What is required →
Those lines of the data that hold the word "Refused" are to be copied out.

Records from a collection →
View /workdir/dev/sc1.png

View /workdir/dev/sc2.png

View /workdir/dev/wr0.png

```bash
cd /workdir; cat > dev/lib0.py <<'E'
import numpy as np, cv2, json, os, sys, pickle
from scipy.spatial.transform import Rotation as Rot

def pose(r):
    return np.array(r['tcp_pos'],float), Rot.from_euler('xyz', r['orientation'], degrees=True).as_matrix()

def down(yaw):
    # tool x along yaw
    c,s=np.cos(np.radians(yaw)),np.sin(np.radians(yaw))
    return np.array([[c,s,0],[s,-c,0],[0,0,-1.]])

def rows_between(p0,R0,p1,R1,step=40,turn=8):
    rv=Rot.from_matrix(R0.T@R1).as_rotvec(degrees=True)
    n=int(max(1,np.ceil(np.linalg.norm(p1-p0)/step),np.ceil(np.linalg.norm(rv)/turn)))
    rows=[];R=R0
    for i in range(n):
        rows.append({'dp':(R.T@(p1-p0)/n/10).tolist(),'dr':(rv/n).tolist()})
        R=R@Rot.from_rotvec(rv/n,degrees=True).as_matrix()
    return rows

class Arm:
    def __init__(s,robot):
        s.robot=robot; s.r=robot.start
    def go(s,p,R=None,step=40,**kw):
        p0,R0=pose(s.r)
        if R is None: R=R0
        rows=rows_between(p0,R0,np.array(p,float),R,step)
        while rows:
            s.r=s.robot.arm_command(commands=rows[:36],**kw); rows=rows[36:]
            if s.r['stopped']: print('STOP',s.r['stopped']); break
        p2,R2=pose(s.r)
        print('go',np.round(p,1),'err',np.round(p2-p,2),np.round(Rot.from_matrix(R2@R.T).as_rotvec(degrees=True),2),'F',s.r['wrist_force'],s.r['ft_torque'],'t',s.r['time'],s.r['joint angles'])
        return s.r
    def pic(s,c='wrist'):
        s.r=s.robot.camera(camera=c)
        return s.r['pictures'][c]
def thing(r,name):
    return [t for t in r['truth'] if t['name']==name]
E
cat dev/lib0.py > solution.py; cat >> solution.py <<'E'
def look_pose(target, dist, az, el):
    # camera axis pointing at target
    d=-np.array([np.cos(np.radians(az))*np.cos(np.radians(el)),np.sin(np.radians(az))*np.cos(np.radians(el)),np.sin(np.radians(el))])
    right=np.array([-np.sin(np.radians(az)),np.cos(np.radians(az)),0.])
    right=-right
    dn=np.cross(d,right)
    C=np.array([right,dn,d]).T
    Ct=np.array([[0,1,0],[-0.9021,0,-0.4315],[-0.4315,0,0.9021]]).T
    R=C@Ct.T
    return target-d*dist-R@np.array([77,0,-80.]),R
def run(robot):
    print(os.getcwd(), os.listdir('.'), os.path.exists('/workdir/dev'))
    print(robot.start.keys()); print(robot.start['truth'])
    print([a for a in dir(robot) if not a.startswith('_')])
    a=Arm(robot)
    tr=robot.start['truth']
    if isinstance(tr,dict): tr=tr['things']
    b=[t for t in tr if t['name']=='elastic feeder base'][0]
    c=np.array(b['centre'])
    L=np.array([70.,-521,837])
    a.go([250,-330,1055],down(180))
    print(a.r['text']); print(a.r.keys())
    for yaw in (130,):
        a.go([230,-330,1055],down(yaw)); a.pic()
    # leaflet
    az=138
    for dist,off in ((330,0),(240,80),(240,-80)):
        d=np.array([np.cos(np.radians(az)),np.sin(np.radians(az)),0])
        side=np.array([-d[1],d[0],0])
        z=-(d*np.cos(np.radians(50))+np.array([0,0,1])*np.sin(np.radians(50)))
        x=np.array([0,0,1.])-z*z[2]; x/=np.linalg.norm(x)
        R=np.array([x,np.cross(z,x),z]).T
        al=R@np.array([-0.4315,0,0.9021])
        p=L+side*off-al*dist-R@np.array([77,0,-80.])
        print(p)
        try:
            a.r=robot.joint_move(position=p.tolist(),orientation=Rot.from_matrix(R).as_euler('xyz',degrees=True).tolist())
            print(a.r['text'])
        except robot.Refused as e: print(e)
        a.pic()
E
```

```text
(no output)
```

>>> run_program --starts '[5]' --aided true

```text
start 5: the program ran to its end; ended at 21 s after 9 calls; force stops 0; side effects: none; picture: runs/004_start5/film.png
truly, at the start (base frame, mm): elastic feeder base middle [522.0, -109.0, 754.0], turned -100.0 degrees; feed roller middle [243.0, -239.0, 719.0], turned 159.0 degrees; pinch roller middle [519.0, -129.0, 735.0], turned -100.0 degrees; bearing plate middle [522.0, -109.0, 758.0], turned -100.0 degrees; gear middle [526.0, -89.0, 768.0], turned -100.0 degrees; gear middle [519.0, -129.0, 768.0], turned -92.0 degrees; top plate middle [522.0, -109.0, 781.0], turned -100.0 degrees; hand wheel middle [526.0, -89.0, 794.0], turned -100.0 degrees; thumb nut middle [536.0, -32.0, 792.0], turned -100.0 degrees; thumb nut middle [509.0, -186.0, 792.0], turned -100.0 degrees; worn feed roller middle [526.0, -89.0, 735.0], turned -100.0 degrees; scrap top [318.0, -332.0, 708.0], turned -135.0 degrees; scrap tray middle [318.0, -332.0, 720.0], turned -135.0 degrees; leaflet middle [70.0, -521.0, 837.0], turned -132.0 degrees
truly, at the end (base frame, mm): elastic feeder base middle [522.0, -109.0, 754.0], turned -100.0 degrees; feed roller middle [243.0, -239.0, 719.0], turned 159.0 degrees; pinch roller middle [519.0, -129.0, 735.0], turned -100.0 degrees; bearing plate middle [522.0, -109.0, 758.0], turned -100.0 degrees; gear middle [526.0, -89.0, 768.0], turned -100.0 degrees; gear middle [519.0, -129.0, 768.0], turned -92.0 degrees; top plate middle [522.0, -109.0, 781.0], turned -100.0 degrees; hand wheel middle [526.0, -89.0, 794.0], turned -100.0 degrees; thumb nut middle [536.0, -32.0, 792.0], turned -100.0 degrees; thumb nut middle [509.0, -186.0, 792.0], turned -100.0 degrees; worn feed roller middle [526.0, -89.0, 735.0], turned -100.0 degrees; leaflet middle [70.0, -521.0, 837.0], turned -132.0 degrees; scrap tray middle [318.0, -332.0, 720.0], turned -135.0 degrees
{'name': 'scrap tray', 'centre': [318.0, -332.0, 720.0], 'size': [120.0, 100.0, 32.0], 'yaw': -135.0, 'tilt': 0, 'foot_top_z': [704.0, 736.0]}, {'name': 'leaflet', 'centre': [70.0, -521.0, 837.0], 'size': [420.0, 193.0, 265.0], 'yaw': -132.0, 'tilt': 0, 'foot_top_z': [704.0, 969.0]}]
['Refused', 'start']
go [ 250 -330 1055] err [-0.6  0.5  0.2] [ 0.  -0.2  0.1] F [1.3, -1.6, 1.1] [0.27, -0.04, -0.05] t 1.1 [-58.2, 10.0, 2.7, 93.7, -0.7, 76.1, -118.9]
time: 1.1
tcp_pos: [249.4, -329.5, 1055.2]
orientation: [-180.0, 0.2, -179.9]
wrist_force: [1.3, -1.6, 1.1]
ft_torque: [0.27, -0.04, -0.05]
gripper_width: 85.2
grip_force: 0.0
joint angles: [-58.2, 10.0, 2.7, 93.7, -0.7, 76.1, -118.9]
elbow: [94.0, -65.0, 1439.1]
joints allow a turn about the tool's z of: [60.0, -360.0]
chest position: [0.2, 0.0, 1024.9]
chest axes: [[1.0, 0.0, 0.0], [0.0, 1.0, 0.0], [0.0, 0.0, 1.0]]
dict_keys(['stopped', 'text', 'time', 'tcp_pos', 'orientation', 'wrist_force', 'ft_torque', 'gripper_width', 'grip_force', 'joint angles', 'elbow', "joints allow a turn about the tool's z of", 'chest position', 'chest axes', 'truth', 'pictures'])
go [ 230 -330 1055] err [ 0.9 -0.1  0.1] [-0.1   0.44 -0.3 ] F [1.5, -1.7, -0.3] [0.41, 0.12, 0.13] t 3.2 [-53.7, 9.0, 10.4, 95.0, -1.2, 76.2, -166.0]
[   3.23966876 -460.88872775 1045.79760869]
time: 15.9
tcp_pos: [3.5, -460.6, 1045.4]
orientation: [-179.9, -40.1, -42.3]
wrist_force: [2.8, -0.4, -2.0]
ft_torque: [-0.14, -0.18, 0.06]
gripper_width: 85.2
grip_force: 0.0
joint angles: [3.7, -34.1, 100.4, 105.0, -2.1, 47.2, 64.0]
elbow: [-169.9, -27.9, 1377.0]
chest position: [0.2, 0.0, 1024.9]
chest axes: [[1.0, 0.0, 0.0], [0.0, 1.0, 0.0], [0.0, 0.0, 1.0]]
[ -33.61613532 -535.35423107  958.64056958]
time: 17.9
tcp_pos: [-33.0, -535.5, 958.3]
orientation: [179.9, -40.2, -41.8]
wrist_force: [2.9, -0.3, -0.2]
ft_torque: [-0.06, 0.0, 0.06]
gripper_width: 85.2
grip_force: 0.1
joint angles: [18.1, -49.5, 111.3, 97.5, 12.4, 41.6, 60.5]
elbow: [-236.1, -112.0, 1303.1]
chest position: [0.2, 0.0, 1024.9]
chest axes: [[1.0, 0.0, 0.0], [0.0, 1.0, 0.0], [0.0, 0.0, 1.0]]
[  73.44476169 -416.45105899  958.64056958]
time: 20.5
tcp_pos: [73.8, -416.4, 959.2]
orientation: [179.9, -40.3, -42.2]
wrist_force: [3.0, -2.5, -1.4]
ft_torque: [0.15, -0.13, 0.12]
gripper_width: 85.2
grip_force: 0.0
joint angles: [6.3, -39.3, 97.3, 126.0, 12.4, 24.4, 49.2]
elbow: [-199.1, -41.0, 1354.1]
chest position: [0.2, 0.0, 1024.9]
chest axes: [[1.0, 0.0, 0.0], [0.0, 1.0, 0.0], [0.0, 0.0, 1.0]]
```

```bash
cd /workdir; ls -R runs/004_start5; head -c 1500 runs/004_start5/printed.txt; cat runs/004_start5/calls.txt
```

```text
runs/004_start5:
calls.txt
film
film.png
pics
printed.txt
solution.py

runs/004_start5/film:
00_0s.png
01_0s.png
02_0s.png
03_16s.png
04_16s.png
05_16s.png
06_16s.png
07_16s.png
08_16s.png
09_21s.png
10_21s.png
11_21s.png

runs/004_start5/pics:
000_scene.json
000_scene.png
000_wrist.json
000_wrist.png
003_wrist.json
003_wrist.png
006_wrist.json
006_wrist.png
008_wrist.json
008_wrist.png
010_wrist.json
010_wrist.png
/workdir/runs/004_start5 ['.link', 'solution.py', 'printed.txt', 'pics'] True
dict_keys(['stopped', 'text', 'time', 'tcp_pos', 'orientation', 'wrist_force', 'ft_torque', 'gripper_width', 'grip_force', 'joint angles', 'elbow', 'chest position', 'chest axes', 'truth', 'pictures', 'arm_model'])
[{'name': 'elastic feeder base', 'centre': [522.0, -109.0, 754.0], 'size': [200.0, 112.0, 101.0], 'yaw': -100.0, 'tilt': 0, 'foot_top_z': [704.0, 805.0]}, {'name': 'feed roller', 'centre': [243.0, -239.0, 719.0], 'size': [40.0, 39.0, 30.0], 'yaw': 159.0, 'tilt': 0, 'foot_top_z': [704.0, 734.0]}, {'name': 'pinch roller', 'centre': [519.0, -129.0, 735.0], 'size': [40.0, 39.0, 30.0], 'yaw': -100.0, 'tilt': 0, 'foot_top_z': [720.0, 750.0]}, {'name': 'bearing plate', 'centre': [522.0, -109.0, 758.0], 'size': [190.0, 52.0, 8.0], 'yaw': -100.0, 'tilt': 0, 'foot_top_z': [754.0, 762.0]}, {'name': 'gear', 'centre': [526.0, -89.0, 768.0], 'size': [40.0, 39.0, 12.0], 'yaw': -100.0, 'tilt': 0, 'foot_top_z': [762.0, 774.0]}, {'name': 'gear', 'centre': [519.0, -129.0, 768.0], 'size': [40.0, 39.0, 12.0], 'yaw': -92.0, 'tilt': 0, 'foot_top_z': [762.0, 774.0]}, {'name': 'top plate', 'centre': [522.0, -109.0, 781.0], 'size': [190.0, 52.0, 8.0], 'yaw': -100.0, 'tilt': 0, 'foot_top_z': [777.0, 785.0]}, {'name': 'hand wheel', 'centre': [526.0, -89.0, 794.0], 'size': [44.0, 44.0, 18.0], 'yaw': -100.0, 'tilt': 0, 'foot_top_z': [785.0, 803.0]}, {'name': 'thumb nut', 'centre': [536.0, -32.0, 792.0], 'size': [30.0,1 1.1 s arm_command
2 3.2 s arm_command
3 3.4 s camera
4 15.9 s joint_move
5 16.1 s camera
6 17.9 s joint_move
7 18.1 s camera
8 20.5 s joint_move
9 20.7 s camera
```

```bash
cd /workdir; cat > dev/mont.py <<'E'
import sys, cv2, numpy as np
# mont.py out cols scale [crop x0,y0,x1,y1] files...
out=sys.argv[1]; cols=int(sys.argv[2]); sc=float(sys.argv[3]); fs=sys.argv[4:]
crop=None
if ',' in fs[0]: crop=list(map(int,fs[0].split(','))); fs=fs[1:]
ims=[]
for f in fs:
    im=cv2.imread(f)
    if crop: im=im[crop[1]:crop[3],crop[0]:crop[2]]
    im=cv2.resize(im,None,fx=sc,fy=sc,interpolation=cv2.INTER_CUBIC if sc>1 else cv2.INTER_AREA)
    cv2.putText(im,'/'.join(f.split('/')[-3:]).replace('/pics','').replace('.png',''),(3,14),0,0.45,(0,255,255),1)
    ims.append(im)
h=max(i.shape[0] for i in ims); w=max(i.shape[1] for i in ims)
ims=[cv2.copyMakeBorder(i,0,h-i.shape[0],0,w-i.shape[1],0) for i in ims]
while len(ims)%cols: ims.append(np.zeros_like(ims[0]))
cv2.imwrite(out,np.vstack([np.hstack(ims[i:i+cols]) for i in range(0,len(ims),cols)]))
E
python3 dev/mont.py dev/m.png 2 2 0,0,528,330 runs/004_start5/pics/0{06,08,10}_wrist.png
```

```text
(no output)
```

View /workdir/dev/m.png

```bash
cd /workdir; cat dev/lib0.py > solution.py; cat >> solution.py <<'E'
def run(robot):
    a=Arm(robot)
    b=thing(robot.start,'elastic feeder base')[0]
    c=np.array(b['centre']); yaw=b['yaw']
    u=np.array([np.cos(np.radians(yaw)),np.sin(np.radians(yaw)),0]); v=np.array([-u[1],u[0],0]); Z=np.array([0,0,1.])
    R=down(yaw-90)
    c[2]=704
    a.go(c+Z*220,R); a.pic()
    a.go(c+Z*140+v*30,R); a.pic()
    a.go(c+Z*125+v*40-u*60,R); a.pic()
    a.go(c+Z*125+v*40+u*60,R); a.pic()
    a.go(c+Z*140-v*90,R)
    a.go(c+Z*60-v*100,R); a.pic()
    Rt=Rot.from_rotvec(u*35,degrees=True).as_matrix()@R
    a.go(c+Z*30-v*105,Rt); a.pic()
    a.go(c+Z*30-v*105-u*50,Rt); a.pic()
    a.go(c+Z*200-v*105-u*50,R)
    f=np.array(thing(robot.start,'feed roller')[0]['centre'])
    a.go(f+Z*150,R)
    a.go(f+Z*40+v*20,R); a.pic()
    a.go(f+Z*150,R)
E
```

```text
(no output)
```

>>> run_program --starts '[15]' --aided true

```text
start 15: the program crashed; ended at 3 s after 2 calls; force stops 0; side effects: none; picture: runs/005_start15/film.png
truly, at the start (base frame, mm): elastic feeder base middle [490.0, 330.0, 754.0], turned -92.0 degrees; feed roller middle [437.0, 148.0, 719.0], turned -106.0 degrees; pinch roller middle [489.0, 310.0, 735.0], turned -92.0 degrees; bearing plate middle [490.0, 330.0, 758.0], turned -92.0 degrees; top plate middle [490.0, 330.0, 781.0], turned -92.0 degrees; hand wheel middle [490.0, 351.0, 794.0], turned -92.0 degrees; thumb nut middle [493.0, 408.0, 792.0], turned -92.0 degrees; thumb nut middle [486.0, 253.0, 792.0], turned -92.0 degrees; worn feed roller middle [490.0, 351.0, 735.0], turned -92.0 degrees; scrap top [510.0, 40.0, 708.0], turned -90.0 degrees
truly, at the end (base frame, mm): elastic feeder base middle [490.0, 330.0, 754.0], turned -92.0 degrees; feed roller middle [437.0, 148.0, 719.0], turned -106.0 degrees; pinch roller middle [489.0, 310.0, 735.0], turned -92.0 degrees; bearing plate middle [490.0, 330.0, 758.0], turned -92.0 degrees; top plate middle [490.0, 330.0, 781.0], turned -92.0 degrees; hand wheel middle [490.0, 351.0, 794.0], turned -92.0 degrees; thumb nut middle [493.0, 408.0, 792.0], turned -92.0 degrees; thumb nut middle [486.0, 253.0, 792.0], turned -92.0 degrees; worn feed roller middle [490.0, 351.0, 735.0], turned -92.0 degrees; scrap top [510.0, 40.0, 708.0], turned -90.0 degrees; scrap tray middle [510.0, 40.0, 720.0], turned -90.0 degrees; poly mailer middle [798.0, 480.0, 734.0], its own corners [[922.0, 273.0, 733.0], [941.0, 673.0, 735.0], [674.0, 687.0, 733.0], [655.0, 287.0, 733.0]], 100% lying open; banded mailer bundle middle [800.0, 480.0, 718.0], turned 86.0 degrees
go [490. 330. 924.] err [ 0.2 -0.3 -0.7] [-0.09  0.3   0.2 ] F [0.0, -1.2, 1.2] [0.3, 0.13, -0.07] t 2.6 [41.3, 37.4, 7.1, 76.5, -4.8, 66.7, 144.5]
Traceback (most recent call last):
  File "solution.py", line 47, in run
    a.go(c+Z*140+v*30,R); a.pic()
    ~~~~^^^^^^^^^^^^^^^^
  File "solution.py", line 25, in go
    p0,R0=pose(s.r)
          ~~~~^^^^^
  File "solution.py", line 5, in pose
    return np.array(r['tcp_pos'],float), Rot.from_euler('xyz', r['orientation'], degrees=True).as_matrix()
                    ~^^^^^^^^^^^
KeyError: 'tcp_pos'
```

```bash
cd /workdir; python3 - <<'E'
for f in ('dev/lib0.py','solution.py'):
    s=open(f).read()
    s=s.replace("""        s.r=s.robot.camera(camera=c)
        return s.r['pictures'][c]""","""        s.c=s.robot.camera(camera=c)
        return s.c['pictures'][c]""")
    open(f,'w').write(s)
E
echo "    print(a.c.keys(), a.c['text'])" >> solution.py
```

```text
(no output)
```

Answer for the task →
        except robot.Refused as e: print(e)
['Refused', 'start']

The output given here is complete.